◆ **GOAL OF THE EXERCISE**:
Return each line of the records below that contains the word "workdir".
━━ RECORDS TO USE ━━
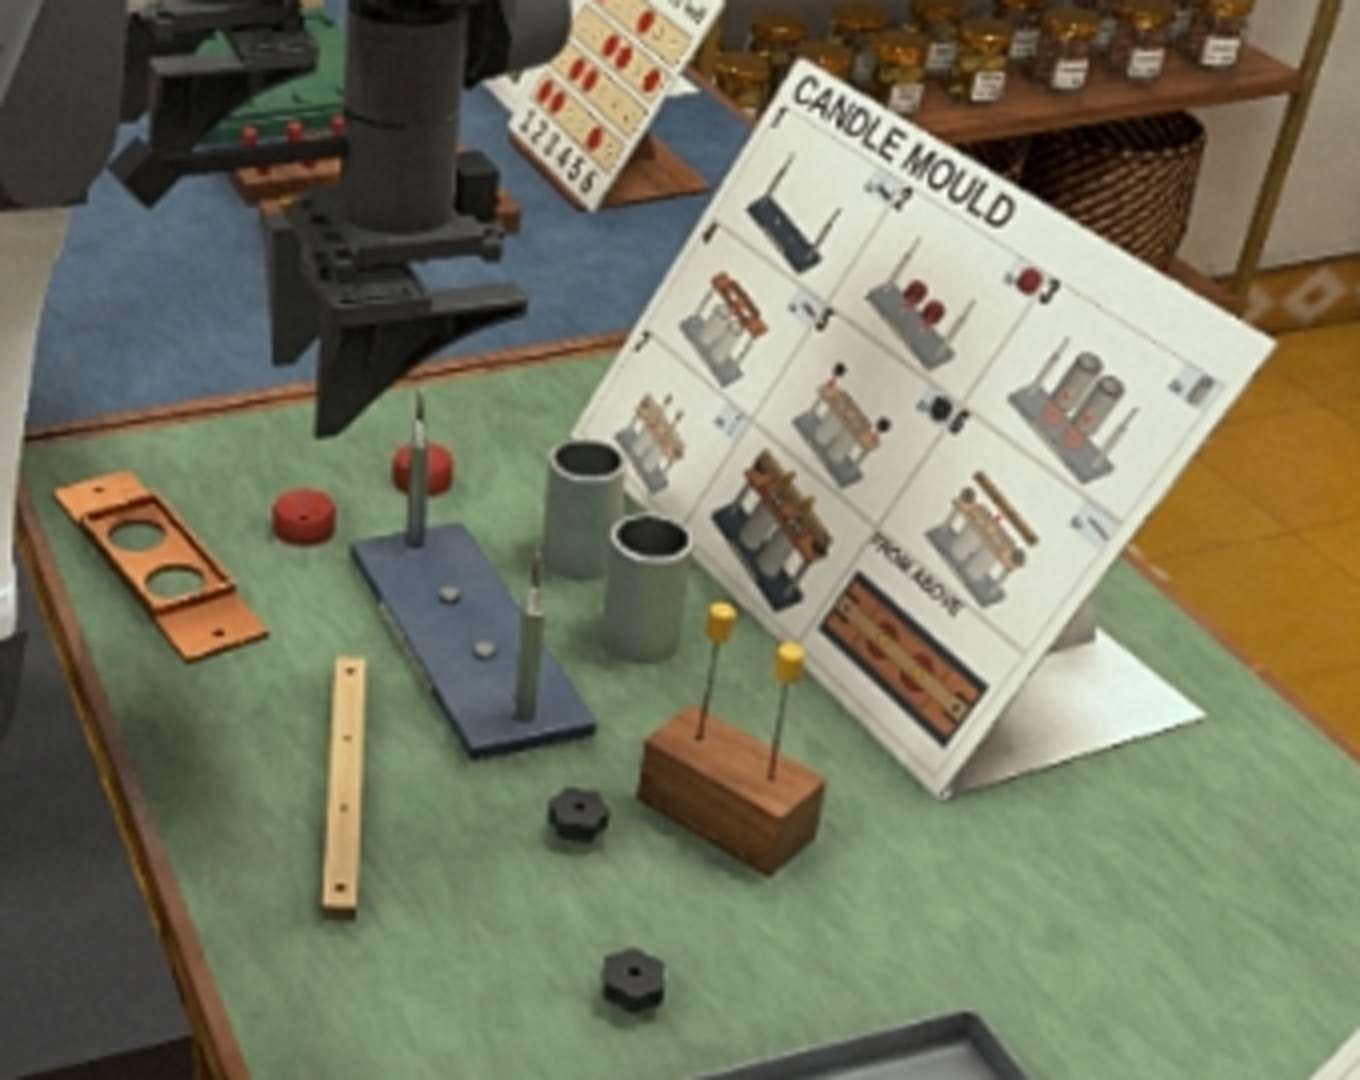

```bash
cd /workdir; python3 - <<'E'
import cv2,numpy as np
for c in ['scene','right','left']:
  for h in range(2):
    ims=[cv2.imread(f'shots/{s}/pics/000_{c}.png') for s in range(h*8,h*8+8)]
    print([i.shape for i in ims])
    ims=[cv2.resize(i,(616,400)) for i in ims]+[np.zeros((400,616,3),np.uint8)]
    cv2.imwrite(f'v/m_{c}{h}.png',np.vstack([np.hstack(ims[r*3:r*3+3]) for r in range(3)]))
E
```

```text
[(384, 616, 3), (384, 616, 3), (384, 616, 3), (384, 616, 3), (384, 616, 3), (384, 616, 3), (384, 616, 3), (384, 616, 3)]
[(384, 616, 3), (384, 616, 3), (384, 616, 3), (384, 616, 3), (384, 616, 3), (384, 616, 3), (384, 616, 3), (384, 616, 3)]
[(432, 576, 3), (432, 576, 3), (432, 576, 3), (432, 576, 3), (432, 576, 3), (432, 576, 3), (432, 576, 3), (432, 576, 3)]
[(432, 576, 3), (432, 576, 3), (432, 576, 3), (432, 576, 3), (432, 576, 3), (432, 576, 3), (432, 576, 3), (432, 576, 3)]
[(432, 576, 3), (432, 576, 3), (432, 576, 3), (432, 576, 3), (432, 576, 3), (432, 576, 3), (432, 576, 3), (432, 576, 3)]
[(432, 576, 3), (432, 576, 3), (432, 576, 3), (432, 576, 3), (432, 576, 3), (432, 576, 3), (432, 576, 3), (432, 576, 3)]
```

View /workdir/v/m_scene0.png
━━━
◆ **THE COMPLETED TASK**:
cd /workdir; python3 - <<'E'
View /workdir/v/m_scene0.png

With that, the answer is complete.